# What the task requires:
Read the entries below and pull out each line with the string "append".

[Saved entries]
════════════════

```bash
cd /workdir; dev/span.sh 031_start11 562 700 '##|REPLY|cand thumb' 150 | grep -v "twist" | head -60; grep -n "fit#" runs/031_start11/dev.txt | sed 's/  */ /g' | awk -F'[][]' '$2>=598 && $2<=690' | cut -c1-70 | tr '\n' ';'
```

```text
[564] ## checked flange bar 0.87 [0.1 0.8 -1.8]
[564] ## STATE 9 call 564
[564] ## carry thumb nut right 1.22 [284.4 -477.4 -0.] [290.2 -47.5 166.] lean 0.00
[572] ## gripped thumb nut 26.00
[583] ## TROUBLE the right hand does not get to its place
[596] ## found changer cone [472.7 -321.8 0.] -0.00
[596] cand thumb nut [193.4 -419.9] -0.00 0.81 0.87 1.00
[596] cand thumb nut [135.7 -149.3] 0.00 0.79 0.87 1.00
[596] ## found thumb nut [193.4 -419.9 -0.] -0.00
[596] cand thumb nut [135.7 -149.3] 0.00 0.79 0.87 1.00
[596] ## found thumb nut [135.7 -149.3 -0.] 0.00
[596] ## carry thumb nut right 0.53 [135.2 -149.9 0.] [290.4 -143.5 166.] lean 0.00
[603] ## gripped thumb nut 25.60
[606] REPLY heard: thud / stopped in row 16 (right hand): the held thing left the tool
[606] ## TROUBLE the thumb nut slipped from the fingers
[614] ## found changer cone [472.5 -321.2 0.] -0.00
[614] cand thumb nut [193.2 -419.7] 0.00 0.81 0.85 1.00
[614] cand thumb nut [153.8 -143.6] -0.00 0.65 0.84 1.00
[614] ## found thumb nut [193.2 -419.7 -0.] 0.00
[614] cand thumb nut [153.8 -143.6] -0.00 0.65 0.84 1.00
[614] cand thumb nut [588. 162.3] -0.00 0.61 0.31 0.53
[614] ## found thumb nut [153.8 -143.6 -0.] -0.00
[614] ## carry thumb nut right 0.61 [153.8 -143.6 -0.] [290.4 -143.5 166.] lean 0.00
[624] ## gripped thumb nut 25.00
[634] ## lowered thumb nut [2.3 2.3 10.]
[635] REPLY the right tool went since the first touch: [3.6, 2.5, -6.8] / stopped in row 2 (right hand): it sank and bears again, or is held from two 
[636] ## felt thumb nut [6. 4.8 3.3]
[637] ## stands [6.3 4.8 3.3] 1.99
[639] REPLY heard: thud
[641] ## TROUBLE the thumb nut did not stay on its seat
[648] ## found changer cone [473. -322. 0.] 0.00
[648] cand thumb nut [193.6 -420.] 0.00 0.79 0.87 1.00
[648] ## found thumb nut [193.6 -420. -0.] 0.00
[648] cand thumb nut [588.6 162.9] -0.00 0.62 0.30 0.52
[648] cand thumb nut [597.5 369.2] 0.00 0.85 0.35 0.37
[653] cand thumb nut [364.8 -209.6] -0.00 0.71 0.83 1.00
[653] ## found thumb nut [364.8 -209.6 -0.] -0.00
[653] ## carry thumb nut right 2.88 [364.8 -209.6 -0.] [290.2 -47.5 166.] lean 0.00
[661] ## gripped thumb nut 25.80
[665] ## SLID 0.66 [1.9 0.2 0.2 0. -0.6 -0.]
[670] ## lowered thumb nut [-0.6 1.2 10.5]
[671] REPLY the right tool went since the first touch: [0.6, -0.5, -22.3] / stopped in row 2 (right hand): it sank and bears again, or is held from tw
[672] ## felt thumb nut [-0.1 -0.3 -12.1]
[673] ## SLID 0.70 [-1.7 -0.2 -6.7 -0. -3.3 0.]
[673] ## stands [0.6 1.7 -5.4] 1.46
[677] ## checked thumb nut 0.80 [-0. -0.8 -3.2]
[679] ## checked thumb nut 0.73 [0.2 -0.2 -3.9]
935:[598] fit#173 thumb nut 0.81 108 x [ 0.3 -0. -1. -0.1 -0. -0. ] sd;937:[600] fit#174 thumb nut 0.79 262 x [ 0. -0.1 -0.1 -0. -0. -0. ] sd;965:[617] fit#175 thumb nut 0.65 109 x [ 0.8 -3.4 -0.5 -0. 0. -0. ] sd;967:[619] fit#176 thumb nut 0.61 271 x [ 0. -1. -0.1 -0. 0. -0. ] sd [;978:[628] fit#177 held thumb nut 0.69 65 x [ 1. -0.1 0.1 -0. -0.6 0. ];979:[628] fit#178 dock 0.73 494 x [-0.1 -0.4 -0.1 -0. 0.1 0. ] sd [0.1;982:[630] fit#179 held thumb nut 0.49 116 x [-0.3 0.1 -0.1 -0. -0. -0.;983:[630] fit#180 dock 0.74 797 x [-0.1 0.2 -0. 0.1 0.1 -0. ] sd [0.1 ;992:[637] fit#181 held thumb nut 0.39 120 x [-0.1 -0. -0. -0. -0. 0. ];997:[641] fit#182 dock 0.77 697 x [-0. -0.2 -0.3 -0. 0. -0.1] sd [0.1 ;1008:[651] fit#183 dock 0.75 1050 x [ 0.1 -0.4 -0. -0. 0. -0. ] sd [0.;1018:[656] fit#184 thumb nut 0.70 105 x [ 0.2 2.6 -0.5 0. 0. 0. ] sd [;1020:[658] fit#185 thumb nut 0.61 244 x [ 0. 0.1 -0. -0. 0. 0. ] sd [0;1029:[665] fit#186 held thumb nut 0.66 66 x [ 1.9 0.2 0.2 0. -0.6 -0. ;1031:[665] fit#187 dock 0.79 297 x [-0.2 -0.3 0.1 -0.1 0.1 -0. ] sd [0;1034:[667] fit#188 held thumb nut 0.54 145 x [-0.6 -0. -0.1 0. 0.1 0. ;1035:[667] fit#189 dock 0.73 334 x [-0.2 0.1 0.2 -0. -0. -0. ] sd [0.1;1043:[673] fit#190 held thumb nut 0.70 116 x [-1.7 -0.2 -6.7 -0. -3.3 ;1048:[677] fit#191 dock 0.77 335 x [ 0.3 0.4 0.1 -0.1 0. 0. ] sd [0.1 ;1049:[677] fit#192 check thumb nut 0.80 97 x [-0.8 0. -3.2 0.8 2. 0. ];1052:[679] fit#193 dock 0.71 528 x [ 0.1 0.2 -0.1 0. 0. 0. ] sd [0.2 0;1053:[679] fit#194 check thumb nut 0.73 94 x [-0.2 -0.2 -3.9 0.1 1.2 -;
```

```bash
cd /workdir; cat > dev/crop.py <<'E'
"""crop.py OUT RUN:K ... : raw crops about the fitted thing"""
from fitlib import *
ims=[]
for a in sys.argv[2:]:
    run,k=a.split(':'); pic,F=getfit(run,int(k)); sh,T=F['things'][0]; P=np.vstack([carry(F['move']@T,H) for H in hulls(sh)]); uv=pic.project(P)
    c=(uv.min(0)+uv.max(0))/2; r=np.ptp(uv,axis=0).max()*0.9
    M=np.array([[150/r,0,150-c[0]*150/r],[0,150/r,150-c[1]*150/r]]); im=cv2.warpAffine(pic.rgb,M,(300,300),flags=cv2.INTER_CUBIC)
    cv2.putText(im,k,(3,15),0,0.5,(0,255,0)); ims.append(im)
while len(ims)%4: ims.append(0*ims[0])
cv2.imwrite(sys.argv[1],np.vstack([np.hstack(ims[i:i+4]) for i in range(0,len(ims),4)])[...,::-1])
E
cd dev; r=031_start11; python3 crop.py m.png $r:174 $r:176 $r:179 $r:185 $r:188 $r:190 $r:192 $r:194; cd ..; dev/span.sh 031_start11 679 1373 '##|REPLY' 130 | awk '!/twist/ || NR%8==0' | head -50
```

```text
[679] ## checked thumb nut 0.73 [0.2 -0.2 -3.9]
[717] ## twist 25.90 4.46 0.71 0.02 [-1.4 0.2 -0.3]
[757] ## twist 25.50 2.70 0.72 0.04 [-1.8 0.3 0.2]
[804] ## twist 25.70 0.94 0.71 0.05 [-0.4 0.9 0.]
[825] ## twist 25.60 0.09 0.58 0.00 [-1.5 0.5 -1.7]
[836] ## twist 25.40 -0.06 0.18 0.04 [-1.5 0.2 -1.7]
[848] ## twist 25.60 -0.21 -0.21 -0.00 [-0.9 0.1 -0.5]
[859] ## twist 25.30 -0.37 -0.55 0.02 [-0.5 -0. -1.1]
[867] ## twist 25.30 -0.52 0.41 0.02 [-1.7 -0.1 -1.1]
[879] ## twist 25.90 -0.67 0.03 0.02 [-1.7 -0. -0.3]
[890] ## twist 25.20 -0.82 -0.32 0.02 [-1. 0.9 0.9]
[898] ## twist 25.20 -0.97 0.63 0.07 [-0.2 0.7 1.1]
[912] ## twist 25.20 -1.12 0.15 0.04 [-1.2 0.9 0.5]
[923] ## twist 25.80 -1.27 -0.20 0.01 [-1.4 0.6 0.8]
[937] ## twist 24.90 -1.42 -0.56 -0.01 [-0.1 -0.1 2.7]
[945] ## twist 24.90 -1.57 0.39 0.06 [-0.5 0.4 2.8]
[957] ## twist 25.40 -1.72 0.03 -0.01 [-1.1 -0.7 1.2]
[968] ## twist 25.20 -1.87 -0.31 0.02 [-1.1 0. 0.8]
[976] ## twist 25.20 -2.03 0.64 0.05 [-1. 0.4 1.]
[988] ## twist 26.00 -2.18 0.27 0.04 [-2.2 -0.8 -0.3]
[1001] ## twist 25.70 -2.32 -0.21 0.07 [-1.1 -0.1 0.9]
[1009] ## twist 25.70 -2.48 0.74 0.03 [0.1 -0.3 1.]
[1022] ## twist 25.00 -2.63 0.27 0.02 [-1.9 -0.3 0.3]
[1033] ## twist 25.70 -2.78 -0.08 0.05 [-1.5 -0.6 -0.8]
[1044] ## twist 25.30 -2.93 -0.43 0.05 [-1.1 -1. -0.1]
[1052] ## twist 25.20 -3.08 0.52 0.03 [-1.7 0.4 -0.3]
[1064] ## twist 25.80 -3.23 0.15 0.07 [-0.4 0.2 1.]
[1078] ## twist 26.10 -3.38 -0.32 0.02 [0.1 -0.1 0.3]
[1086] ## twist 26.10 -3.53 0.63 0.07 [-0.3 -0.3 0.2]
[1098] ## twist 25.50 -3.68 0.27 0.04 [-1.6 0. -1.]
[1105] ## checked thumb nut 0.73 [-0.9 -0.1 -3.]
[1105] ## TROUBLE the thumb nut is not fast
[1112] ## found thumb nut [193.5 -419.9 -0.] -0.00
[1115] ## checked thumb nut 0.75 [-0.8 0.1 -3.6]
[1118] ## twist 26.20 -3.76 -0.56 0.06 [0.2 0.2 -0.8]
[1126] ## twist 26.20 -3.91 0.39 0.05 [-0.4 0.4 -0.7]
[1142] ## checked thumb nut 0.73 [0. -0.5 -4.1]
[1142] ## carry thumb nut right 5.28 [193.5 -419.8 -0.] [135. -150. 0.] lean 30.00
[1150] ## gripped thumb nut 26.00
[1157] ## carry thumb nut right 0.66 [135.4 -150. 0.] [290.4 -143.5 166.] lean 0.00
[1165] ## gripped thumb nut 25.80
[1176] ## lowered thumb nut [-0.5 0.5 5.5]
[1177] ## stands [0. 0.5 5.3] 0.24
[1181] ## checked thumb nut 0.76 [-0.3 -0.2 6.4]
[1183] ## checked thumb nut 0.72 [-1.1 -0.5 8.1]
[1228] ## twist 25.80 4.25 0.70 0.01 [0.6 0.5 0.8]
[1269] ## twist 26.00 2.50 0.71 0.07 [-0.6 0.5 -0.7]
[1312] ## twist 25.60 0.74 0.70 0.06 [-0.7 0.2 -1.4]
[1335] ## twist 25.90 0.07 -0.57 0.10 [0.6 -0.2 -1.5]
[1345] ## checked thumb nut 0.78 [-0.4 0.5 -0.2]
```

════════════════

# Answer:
    cv2.putText(im,k,(3,15),0,0.5,(0,255,0)); ims.append(im)
while len(ims)%4: ims.append(0*ims[0])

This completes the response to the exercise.